The dual fesivals will not make that ommission, and New Ross festival organisers will be proud to honour O’Neill’s Irish heritage, says Kavanagh.

The New Ross festival is glad to have a first up its sleeve, too. The Long Day's Journey into Night writer's Irish-born actor-father James was well known for his role in The Count of Monte Cristo, a stage adaptation of the Alexandre Dumas novel. The New Ross festival will feature a screening of the 1913 silent film of the play starring James O'Neill and never shown before in Ireland. The screening will be accompanied by live music.

“The festival will be delighted, in this sense, to give James O’Neill, belatedly, his New Ross debut,” says Kavanagh.

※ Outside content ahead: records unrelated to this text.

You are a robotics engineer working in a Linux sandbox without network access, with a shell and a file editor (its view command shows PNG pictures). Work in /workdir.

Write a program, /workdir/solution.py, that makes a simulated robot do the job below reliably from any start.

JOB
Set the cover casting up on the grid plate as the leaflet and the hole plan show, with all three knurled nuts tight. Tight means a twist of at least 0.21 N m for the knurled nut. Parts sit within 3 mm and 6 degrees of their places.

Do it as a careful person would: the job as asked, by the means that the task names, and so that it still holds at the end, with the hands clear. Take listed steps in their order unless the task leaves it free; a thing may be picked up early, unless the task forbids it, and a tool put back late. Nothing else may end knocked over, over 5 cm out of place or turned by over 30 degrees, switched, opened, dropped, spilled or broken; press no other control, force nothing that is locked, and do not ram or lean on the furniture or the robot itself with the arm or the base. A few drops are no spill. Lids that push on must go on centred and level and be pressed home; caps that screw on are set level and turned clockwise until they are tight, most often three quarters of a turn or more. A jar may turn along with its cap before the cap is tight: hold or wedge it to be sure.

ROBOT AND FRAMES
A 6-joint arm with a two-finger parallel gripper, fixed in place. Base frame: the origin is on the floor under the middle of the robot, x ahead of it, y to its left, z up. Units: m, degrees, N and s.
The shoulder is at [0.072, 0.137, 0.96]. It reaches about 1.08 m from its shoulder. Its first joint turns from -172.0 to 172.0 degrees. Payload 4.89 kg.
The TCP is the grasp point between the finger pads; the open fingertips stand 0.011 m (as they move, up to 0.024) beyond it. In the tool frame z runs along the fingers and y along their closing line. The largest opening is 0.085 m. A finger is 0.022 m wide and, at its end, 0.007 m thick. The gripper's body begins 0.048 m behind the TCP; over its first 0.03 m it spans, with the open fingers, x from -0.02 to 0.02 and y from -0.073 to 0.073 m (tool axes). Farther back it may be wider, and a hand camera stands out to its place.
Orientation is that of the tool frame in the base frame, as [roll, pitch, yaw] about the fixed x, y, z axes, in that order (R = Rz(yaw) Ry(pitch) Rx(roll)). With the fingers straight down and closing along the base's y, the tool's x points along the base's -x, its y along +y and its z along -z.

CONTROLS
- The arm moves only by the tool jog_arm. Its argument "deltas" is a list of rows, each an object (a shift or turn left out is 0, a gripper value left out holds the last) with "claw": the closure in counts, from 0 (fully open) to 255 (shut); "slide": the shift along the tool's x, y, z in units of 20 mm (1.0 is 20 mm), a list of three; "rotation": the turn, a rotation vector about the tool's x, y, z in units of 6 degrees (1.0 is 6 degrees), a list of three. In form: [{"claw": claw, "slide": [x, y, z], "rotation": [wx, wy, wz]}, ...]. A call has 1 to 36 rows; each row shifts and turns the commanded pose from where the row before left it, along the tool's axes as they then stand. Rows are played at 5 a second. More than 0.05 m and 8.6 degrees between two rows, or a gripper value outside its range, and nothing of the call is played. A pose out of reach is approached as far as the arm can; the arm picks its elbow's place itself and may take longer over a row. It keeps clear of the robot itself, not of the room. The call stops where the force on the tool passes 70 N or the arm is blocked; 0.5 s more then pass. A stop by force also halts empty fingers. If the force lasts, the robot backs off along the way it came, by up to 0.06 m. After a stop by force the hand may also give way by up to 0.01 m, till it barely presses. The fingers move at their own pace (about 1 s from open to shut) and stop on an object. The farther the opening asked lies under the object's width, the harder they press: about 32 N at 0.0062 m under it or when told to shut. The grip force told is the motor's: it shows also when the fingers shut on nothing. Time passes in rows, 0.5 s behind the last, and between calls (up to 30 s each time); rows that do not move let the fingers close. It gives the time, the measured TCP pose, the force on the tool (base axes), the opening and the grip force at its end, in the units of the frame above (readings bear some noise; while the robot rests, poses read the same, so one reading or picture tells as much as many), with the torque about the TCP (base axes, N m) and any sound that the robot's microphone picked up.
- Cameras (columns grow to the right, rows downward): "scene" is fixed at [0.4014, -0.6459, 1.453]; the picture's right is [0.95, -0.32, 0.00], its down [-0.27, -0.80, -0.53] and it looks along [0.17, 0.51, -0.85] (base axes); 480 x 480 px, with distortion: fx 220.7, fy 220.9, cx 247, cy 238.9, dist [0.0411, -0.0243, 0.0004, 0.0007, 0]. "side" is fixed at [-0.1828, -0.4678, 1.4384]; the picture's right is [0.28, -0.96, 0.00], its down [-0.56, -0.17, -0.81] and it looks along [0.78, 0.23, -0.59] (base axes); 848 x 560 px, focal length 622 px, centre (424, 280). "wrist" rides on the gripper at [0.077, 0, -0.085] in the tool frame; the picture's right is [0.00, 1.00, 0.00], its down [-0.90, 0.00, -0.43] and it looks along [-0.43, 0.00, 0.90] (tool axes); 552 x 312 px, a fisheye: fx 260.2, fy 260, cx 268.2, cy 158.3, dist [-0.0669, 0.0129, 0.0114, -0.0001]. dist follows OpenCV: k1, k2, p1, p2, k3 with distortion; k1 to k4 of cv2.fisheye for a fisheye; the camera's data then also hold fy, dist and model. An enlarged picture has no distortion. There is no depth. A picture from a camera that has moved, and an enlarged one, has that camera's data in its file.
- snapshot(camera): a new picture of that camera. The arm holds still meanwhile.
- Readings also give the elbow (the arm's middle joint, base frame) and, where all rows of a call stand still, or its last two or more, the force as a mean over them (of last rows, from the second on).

James O'Neill made the lead role in The Count of Monte Christo his own and every year he would tour the play around the US.

“Therefore the Count would age as James aged,” says Kavanagh. “ Eventually, James would be playing the lead, which was intended for a younger man, when he was well into his 50s.”

Although James O’Neill did well for a poor, Irish emigrant, Eugene, did rather better. He is still the only American dramatist to have been awarded the Nobel Prize, which he won in 1936 .

Festival organisers in New Ross will celebrate O’Neill’s Irishness, while the Californian segment of the festival,, which is held in the place O’Neill settled in later life, will allow his American side to flourish.

Appreciating the two sides that make up every coin is something that immigrants are mindful of. Eugene O’Neill knew that, says Kavanagh.

One Festival, Two Countries takes place in Danville, California (eugeneoneill.org/event/19th-annual-eugene-oneill-festival) throughout September 2018, and in New Ross in Co Wexford from October 11th-14th (eugeneoneillfestival.com).